La crisis de la convivencia solo es la consecuencia lógica de la endeblez de las ideologías. El hecho, ya suficientemente constatado, de que nos esté asfixiando la desigualdad que enemista a los adinerados con los menesterosos, a los que impunemente desacreditan y descalifican constantemente por considerarlos, con demasiada frecuencia, víctimas de sus propias negligencias, sin tener en cuenta que los portadores y depositarios del capital consiguen sus copiosos ahorros a costa de los más pobres, se ha convertido en un látigo en las manos de los despiadados capitalistas, incapaces de admitir que esquilman a los más pobres y menos dotados haciéndoles culpables de propia escasez y pobreza.
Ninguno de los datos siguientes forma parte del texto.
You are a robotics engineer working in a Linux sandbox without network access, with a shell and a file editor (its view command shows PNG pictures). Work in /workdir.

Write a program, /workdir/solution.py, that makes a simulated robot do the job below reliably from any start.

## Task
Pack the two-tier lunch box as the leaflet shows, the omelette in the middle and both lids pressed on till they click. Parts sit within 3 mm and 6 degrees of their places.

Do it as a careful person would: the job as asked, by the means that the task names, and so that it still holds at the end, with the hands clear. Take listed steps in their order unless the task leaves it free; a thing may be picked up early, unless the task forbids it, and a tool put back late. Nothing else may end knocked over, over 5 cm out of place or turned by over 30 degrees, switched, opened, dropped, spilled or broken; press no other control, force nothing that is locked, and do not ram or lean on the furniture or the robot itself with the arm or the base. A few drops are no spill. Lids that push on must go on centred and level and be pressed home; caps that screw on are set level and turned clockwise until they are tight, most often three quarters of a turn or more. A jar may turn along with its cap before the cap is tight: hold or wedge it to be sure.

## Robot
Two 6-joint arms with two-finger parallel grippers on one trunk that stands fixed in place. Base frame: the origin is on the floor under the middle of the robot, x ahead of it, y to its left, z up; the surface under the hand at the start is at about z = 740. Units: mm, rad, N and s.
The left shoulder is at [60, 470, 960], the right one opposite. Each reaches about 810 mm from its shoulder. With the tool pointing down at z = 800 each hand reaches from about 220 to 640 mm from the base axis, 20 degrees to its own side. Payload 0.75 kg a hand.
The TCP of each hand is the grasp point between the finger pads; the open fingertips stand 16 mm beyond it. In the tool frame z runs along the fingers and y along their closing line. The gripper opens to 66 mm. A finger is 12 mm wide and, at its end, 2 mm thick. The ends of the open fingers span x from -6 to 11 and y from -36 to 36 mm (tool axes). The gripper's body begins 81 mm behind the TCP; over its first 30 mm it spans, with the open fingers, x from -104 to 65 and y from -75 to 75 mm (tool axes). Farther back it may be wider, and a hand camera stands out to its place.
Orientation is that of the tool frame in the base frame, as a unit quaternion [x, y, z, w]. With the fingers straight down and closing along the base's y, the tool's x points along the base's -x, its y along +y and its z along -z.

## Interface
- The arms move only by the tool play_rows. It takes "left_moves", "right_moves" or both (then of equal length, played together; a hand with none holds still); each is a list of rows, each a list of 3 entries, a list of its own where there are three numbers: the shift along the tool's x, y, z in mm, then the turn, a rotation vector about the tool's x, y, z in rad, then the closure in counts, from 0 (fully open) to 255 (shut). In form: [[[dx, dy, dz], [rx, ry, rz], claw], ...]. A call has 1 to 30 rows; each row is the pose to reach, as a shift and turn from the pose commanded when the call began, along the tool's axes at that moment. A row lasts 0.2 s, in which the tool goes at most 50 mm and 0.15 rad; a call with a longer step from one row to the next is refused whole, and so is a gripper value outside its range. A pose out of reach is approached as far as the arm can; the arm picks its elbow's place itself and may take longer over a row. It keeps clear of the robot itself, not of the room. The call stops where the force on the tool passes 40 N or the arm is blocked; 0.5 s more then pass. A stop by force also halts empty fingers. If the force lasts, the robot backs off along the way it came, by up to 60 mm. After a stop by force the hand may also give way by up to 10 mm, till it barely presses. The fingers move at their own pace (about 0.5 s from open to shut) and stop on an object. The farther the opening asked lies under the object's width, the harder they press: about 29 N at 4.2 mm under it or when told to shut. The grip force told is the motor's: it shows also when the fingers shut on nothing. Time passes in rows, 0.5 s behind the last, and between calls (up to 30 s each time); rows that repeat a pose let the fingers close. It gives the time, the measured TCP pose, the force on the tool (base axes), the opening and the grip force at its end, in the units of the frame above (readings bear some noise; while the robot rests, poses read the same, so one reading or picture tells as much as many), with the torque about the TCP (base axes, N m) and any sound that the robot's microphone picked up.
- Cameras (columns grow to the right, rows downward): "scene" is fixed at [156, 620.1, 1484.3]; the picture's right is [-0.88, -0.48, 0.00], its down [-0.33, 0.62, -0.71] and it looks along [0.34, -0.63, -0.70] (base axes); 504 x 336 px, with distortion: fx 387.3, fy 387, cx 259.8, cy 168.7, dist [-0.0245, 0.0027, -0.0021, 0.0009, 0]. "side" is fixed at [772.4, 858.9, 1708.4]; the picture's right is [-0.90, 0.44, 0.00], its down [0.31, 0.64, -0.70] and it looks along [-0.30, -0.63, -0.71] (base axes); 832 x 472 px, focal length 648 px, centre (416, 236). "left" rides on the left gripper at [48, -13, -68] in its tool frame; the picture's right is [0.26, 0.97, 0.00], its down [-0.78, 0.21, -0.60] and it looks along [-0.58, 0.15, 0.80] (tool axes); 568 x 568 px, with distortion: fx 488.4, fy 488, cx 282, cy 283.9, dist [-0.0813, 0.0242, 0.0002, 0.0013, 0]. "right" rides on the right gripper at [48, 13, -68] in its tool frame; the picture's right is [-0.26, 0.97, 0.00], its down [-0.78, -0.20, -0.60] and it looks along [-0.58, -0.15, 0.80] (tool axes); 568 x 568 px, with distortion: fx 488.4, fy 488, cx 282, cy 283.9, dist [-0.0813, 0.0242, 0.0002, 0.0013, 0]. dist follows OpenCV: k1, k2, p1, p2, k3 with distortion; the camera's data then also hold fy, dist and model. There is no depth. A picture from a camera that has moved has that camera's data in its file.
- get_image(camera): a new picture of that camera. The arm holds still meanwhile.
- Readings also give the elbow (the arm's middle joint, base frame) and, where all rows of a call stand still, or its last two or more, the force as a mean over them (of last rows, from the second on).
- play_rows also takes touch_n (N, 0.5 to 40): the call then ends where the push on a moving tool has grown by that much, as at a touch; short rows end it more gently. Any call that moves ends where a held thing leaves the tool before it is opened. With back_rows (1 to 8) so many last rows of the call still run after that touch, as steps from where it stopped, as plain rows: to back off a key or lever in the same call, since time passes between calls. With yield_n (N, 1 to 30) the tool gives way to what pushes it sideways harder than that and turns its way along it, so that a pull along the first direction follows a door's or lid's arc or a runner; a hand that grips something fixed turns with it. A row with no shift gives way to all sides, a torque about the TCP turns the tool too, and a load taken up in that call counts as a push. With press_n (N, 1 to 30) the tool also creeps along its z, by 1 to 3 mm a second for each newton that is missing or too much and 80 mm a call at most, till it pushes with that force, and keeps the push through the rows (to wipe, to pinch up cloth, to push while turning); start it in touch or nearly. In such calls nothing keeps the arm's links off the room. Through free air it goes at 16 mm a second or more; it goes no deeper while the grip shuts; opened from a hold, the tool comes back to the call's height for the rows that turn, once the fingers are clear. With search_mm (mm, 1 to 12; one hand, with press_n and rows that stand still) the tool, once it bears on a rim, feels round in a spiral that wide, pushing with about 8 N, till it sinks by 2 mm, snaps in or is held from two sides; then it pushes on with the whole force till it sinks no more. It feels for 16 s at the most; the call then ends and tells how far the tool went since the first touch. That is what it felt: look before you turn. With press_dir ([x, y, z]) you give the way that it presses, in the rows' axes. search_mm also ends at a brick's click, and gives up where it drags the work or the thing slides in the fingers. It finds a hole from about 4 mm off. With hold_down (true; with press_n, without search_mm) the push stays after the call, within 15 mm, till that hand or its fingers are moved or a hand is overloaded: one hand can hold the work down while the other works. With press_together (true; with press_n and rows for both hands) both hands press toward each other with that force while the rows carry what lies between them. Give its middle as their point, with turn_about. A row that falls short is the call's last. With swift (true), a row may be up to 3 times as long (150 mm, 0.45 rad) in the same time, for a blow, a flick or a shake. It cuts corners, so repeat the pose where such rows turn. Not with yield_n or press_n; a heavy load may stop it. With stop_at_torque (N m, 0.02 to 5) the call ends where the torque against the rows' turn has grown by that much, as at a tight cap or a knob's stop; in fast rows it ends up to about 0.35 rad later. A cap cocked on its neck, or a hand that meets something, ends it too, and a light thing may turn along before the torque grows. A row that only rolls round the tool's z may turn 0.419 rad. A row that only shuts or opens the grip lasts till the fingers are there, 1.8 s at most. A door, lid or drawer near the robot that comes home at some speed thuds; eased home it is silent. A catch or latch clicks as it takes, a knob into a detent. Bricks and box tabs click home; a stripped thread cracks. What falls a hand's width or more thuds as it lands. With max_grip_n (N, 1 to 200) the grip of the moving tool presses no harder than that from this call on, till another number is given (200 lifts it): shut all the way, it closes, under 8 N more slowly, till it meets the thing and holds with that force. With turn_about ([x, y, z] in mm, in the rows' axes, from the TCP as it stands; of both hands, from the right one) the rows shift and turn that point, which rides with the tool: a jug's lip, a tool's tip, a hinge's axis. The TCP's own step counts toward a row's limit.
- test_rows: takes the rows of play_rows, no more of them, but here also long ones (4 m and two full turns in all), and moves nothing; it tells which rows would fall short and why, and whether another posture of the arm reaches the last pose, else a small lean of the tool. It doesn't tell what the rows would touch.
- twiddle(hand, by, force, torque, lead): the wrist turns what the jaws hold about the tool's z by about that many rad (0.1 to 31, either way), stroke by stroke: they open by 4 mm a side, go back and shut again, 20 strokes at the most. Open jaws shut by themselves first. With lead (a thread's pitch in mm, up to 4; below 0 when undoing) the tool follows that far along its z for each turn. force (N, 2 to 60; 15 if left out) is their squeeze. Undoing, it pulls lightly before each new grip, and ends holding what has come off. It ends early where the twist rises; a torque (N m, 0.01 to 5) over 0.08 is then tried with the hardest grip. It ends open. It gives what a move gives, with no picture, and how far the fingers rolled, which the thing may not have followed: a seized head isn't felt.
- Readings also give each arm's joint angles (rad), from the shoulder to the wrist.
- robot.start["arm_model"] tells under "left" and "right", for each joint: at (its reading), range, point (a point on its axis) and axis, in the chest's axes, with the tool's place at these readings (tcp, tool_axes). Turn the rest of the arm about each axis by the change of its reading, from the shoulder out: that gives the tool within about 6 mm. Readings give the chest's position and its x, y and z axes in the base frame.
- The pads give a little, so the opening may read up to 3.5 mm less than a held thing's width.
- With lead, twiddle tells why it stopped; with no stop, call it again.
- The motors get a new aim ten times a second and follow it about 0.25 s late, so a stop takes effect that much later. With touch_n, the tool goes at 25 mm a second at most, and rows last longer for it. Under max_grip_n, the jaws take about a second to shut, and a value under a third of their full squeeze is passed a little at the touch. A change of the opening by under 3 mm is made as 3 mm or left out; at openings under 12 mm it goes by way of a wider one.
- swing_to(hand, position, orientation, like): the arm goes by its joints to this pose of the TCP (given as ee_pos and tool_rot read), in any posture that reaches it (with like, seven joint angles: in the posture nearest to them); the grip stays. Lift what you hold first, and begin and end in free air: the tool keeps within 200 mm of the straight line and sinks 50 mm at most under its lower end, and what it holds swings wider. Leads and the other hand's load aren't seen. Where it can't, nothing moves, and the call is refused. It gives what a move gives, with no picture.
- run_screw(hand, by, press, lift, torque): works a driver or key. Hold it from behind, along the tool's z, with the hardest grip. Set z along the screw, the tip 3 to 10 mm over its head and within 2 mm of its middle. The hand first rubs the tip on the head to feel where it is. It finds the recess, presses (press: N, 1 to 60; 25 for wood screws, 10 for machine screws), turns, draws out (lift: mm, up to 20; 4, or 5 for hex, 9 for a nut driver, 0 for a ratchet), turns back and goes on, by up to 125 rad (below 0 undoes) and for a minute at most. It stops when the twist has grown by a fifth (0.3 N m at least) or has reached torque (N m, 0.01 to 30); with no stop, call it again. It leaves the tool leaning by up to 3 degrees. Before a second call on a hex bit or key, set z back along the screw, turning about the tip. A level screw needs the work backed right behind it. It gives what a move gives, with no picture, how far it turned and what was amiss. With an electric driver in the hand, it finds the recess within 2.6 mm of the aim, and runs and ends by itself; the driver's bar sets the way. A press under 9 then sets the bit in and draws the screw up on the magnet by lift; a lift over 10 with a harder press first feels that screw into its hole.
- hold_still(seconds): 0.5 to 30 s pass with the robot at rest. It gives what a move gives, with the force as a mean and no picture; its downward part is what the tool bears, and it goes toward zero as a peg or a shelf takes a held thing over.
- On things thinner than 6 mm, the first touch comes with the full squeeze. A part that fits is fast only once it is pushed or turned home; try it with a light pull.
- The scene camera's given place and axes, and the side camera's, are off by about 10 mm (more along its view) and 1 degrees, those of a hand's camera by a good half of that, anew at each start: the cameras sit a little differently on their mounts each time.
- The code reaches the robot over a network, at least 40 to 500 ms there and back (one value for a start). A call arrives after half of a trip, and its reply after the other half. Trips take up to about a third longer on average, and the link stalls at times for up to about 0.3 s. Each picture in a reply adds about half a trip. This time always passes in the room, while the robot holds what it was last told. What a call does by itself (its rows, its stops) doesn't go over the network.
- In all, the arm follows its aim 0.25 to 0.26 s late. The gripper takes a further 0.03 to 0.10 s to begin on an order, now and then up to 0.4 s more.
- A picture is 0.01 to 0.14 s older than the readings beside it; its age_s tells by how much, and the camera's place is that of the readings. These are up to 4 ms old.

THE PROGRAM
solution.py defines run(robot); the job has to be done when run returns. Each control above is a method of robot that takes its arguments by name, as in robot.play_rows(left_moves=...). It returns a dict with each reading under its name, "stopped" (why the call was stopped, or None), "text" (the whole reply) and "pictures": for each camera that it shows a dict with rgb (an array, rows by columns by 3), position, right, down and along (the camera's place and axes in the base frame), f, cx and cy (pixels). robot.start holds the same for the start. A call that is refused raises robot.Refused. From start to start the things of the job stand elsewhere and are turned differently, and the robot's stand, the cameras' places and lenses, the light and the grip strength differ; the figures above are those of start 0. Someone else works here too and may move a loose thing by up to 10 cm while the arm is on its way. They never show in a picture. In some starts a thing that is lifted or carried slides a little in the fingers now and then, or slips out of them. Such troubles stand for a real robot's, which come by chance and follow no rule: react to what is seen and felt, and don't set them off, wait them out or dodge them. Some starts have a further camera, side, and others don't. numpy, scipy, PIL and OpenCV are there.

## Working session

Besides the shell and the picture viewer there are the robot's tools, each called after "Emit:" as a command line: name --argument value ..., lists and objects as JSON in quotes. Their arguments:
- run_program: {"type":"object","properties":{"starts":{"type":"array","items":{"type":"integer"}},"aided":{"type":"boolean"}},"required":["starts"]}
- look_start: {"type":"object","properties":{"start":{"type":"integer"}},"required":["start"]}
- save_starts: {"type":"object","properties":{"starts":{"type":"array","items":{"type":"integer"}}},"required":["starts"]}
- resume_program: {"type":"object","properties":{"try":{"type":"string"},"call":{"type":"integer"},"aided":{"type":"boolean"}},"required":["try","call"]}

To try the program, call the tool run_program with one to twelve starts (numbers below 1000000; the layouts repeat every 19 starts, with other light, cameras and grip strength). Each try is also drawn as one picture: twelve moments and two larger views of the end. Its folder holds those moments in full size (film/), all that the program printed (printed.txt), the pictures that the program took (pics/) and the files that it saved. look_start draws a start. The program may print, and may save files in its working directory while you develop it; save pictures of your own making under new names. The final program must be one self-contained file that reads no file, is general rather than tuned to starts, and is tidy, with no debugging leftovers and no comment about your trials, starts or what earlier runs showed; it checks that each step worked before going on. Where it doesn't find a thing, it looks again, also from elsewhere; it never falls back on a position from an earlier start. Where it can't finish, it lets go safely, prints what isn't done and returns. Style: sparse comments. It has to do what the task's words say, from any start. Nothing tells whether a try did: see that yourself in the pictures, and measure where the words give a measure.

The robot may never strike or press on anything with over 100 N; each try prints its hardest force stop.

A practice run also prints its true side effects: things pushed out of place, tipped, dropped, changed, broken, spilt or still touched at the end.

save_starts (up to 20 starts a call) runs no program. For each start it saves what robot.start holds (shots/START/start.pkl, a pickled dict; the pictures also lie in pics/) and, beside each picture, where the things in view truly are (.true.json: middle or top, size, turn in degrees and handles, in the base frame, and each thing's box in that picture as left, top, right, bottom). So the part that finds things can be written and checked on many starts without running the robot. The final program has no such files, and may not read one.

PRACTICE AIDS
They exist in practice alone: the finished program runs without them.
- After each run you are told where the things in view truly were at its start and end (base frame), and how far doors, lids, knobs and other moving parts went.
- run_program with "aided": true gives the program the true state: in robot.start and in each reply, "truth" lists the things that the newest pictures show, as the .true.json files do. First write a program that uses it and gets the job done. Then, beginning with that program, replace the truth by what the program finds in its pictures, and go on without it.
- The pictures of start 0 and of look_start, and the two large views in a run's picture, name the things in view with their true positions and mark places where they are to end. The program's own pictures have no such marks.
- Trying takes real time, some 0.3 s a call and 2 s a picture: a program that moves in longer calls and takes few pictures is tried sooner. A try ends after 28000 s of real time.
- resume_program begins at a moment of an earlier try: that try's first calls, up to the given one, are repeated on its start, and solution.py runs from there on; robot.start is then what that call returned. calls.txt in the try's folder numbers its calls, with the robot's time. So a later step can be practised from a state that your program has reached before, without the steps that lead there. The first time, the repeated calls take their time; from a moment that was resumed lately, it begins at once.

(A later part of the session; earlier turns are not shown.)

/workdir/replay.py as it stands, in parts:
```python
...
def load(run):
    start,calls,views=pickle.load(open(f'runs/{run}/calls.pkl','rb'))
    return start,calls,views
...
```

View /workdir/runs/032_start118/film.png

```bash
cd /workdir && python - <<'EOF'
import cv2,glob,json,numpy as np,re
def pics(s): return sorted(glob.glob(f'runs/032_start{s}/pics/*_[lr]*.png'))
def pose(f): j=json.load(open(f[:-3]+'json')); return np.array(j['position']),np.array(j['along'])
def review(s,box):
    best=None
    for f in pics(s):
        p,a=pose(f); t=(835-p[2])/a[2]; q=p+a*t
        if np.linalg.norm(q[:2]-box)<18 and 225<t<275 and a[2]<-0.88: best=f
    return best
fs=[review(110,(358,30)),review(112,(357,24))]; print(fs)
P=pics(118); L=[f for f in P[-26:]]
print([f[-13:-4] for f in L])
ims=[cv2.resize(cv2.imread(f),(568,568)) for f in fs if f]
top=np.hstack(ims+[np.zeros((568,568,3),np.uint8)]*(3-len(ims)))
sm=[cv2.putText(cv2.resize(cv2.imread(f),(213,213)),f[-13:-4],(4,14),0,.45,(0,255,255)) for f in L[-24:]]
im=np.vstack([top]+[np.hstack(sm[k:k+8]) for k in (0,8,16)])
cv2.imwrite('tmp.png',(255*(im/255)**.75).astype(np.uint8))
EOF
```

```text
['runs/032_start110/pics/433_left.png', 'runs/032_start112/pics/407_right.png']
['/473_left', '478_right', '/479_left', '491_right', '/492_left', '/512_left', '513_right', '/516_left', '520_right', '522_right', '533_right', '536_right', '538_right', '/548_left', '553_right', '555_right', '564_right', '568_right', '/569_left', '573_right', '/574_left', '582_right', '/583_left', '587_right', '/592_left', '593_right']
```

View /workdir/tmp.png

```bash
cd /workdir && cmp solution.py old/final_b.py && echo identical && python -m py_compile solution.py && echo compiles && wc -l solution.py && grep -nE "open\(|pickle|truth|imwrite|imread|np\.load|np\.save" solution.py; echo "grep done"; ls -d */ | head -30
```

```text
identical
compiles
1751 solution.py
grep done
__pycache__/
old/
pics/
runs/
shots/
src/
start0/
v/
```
Mientras se aferran a estas disculpas –a las que ellos llaman “razones”–, los adinerados atesoran cuanto cae cerca de sus manos y se adueñan de lo que los menos poderosos no llegan nunca a conquistar ni disfrutar.
Todo lo adverso se denomina “mal menor” para dar a entender que el mal no suele ser tan fatal, y que no es suficientemente agresivo con quienes le padecen. Sin embargo, los males que padecen los menos dotados, los más pobres, no son solo responsabilidad de quienes los padecen, toda vez que casi siempre son consecuencia de una desigual y desnivelada distribución de las rentas. Es esa desigual y desnivelada distribución la que genera ricos y pobres, opulentos y miserables, sobrados y necesitados de lo que a otros les sobra.
Por todo esto, nos conviene desterrar del lenguaje habitual esas palabras como malmenorismo que es, como he oído decir recientemente, el drama de votar y posicionarse ante la injusticia y la desigualdad humanas, o incluso “el drama de votar con la nariz tapada”. Entregados a los “males menores”, aunque estos sean algo más llevaderos y soportables que los males mayores, la derrota está asegurada. La única consecuencia posible es la pobreza derivada de la desigual distribución de las rentas que hace que existan ricos y pobres, felices e infelices, afortunados y desafortunados, alegres y tristes, satisfechos e insatisfechos, faustos e infaustos… Bastaría con que los desfavorecidos en el reparto reaccionaran buscando la lógica igualdad de derechos que a todos nos asiste para que la paz y la convivencia actuales se vieran claramente amenazadas. No estaría mal que nos empeñáramos todos en remediar las desigualdades materiales en nuestra sociedad para que la convivencia nos ayudara también a ser felices. ¡Todos felices!
Cualquier malmenorismo es un malmayorismo, al menos en las mentes de los ciudadanos normales y bien intencionados.